The report that Diggory had brought of the wedding, correct as far as it went, was deficient in one significant particular, which had escaped him through his being at some distance back in the church. When Thomasin was tremblingly engaged in signing her name Wildeve had flung towards Eustacia a glance that said plainly, ‘I have punished you now.’ She had replied in a low tone – and he little thought how truly – ‘You mistake; it gives me sincerest pleasure to see her your wife to-day.’

Characters in The Return of the Native are often unable or unwilling to fully understand or communicate their feelings to each other. The flashback to the wedding illustrates this, but it also foreshadows the illicit relationship between Eustacia and Wildeve. The exchange of glances and words “flung” between them are loaded with unspoken tensions and regrets. The narrator notices this, but Diggory, the observer, fails to capture it in his report. Diggory's version of events is woefully incomplete, but not out of malice.

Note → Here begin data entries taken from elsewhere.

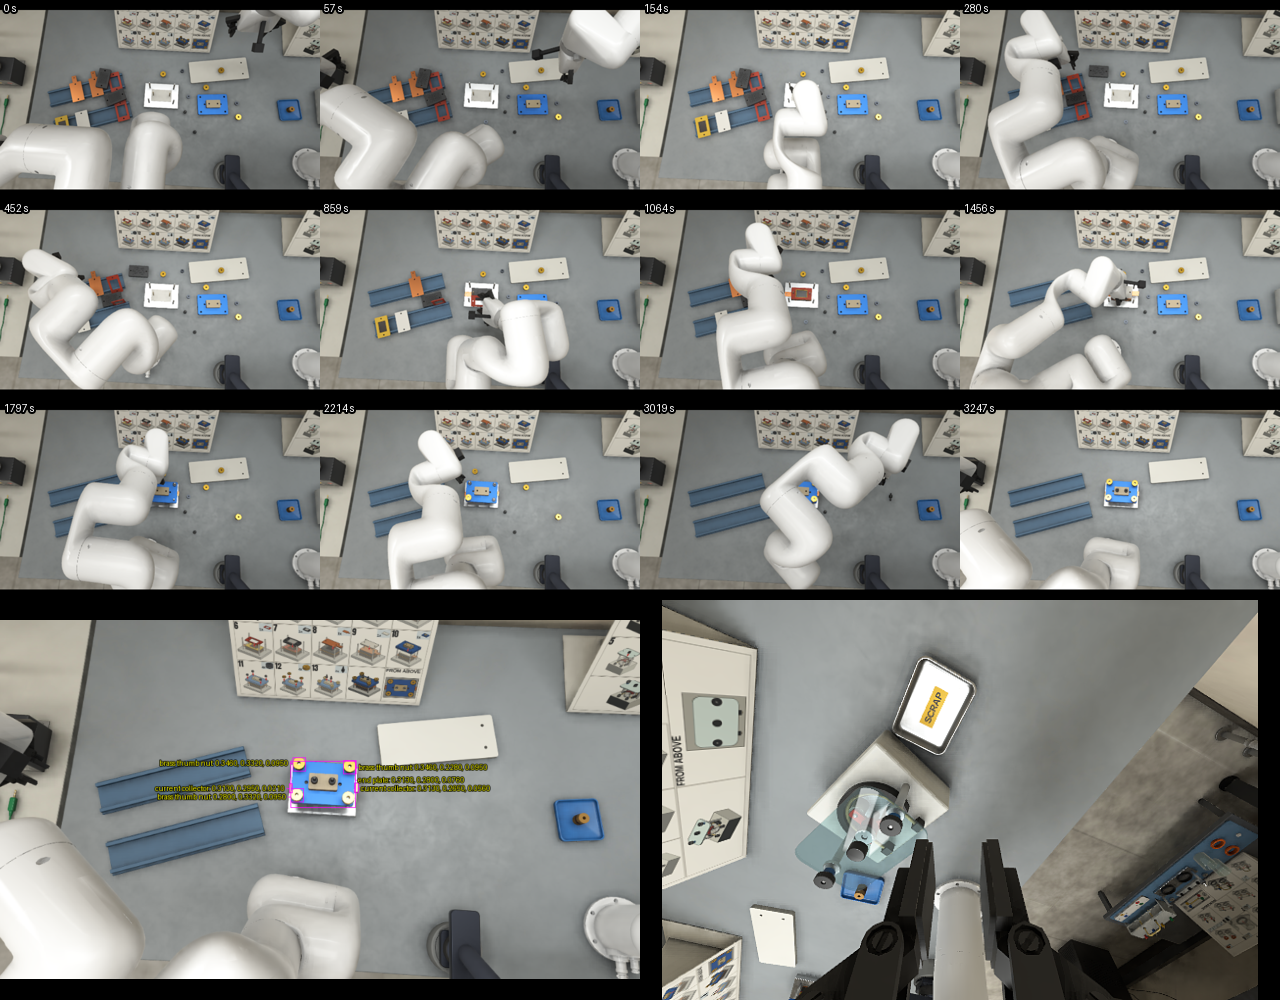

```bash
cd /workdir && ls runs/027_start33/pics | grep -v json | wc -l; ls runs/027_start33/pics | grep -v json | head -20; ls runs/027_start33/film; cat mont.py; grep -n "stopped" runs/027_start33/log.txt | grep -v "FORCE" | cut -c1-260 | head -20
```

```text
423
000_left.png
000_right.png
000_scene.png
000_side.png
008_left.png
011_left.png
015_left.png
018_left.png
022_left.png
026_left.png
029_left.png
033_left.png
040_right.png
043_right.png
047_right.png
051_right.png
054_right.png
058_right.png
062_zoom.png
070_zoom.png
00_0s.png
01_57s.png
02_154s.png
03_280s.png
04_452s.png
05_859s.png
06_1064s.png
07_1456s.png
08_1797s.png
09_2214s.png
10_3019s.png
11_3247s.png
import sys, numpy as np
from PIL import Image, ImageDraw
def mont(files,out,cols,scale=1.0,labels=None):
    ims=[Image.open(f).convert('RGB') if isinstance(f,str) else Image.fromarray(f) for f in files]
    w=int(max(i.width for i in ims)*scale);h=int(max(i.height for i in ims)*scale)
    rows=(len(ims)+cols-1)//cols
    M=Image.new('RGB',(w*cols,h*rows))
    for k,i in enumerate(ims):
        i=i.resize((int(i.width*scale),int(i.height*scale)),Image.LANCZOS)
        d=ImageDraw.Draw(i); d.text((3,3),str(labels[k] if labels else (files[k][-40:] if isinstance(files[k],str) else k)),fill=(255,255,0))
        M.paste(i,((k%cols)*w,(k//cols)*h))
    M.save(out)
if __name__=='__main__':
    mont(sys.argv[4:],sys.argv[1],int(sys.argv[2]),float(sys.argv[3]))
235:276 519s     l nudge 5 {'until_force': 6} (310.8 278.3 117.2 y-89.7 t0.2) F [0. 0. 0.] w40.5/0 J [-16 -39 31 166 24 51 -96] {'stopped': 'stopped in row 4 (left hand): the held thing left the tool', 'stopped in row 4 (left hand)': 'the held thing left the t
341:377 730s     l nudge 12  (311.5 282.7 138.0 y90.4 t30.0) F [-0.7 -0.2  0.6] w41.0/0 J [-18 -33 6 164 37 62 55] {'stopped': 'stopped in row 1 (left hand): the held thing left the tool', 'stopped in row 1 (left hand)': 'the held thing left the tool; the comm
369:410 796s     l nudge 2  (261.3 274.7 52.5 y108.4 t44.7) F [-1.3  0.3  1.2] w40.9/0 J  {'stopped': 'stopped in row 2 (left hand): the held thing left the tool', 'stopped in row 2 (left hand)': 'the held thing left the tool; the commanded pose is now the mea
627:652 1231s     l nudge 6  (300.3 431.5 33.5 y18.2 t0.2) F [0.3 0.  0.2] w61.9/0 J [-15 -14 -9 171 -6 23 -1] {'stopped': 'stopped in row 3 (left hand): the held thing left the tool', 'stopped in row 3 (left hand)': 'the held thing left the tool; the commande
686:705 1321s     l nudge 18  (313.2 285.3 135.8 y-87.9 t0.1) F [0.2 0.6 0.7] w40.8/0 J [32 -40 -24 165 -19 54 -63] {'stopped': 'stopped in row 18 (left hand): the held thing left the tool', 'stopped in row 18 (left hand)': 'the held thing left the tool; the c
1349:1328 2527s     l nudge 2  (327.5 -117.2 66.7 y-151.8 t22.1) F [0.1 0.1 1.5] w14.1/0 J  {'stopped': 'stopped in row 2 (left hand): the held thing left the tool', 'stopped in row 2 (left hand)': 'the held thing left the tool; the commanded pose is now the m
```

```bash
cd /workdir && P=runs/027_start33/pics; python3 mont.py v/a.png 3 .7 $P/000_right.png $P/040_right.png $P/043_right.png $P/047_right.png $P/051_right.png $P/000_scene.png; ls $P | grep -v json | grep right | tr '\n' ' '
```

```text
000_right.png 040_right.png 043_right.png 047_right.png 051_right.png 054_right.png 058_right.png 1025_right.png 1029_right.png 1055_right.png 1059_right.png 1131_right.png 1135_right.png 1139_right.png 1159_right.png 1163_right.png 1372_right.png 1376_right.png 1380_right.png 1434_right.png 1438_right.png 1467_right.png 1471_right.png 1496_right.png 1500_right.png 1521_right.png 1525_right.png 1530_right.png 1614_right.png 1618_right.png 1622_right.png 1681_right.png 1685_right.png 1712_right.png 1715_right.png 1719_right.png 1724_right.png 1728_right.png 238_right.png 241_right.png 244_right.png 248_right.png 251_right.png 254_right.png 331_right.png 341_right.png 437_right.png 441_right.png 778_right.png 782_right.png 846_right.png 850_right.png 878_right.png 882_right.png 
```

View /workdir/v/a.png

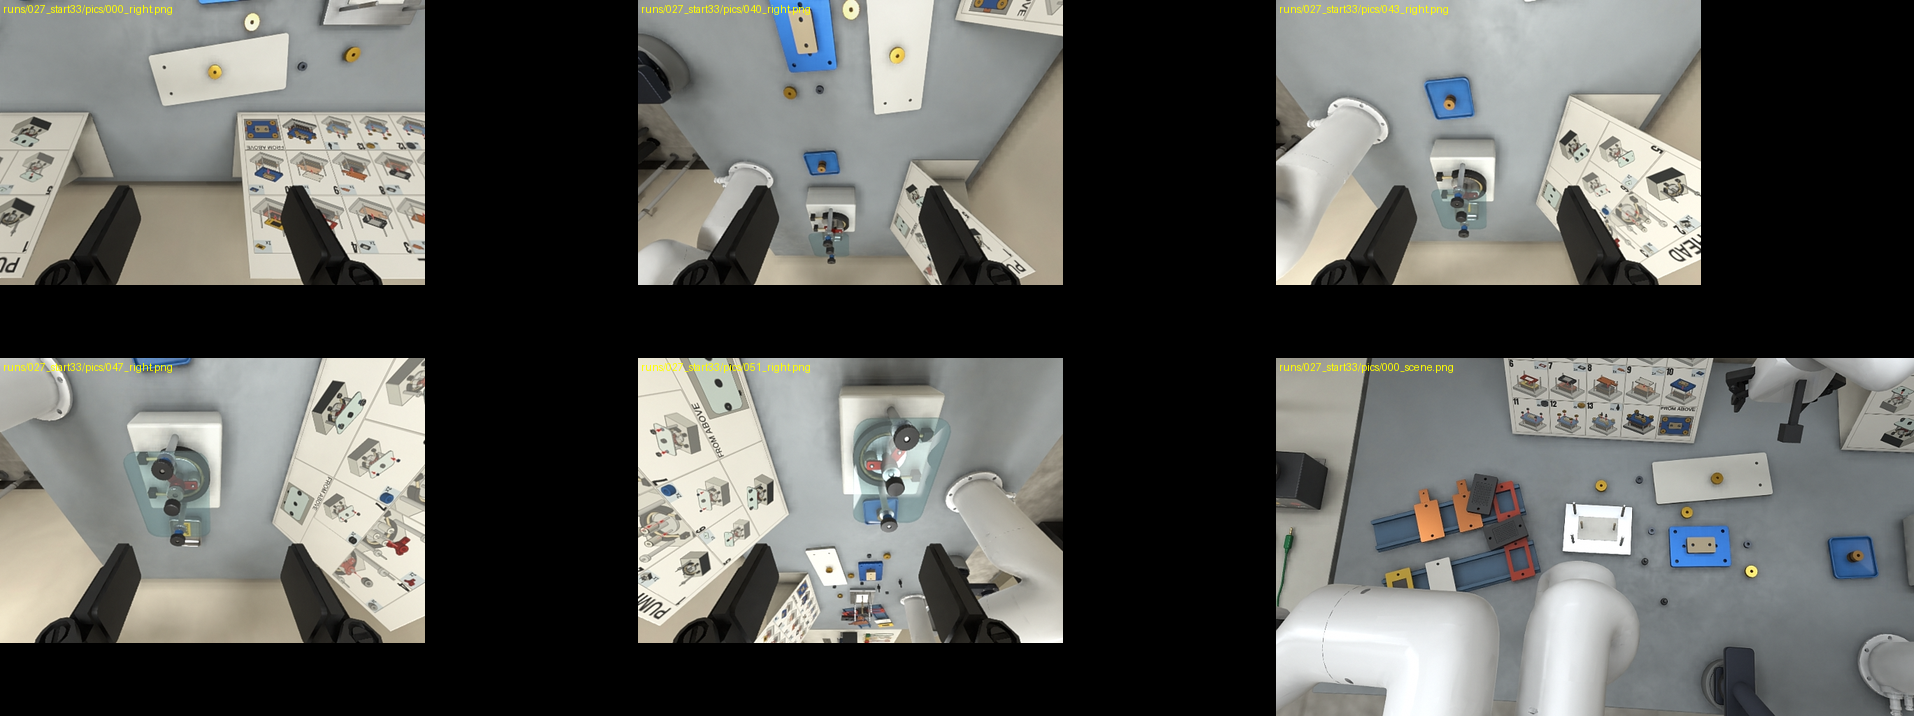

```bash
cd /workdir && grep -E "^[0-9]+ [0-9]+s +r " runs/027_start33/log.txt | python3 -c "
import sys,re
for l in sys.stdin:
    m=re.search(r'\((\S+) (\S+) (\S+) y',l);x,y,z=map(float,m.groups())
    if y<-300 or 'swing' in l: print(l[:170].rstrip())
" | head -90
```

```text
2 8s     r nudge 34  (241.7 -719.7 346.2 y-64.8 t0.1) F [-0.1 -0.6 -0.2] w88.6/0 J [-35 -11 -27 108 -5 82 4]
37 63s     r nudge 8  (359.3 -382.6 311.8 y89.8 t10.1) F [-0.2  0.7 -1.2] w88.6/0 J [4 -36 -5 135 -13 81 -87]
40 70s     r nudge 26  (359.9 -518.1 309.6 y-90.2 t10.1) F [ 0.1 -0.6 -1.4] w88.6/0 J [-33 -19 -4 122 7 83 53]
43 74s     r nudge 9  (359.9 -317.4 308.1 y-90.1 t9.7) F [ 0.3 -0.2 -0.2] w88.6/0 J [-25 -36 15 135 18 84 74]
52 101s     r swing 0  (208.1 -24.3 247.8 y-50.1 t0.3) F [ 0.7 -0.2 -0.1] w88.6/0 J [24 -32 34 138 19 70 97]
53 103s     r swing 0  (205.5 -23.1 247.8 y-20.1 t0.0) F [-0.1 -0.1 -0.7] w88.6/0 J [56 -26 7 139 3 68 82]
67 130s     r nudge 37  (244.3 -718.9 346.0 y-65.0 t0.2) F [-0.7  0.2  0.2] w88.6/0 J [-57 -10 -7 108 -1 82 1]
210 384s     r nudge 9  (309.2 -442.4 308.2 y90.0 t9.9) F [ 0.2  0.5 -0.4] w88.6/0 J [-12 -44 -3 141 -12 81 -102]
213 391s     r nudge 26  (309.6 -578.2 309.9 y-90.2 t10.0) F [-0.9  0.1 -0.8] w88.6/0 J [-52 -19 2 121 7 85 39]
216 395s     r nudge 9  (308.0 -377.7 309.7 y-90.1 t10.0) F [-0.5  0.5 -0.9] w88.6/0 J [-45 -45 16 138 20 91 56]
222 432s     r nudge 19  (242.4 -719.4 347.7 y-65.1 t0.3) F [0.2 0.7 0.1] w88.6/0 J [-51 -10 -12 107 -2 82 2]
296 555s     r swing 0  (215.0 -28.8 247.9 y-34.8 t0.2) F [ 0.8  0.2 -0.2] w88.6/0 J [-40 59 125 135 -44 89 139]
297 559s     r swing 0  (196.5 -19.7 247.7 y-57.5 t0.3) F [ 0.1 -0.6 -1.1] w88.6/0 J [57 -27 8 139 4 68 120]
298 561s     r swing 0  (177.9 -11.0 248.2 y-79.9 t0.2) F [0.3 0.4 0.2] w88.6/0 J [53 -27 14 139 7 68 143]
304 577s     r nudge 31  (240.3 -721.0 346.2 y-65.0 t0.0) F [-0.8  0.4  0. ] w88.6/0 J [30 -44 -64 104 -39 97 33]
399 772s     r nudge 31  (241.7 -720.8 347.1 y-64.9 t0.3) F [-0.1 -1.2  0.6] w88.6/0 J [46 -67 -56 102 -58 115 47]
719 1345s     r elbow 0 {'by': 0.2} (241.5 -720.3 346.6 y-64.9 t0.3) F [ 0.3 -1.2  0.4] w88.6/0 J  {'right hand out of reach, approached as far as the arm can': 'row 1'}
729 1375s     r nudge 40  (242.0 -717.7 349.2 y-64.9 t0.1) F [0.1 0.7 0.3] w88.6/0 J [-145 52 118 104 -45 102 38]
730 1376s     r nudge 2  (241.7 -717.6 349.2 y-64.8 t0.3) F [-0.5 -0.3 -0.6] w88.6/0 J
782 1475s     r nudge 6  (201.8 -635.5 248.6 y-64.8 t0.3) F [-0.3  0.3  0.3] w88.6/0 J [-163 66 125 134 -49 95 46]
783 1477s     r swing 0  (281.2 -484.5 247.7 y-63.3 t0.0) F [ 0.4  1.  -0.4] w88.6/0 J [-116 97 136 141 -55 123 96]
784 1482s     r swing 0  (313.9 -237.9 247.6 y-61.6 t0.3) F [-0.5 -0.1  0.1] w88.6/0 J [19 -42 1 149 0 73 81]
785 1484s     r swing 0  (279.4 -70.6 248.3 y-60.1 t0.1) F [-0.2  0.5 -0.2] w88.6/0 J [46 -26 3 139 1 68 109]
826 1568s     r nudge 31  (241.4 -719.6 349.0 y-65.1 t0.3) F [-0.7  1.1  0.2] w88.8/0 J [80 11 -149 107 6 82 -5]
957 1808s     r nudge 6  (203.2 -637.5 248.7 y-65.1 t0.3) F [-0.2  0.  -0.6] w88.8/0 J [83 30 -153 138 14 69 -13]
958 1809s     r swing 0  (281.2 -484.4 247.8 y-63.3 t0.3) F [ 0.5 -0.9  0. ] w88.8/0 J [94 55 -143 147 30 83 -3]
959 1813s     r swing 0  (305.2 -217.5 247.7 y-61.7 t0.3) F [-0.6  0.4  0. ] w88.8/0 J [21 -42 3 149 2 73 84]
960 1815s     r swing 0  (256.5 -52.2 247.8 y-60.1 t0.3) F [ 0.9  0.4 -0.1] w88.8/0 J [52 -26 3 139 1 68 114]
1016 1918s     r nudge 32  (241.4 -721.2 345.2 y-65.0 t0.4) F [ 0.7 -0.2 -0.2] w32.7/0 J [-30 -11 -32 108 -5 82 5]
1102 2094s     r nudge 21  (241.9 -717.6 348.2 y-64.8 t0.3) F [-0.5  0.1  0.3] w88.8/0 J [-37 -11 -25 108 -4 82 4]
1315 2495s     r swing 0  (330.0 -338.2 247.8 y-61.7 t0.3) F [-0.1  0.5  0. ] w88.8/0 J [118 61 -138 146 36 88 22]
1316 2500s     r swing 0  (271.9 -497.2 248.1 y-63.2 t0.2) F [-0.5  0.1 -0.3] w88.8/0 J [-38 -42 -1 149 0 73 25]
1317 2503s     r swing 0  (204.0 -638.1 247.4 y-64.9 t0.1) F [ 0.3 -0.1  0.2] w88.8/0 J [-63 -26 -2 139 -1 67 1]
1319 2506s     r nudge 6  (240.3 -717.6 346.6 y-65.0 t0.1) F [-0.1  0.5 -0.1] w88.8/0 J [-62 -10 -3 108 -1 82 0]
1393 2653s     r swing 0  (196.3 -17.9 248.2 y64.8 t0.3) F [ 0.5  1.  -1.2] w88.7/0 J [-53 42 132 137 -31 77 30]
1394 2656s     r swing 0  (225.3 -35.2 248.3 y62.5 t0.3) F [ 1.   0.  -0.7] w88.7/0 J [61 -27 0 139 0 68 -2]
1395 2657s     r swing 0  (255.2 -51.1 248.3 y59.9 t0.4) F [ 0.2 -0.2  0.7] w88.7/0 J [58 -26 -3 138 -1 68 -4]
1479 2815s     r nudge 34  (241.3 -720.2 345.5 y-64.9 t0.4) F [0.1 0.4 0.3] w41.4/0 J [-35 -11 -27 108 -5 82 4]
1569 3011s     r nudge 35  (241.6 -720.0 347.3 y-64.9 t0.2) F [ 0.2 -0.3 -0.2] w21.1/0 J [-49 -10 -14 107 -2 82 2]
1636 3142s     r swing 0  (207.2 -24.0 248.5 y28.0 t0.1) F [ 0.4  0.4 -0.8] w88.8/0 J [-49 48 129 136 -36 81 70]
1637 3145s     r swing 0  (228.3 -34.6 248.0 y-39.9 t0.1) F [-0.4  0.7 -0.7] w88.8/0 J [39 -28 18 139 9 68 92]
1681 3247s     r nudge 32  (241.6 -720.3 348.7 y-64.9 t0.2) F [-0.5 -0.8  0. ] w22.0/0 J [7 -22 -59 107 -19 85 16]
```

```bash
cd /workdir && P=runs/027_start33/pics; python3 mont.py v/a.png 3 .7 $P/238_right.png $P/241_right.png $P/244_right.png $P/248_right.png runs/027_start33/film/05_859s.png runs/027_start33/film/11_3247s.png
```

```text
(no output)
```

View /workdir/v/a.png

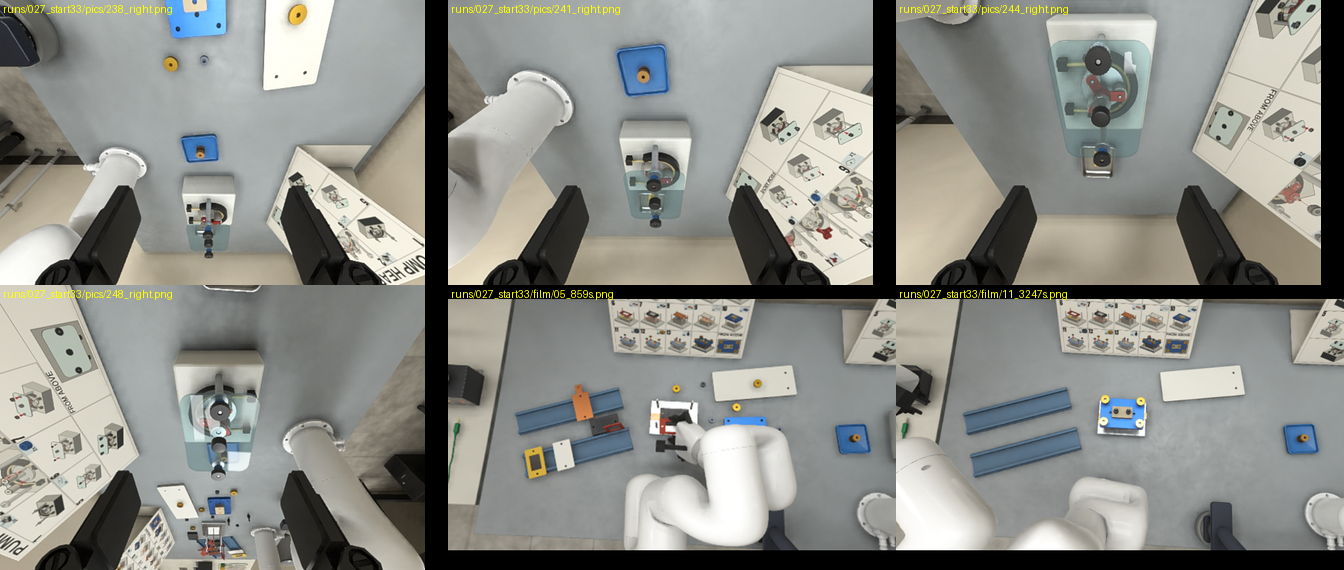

It’s because he is unaware of the angry undercurrents between Eustacia and Wildeve. This instance of partial understanding points to a trope of the Naturalist genre that’s central to the book: the notion that people's understanding of events is usually flawed or incomplete, and that this often leads to tragedy. 

Wildeve's glance, which says “plainly… 'I have punished you now,” to Eustacia is another moment of foreshadowing. It's the first explicit indicator of the vindictiveness and pettiness that characterizes his relationship with her. The fact that Eustacia responds with "sincerest pleasure" at seeing him married to another woman further points to the future conflict between these two people.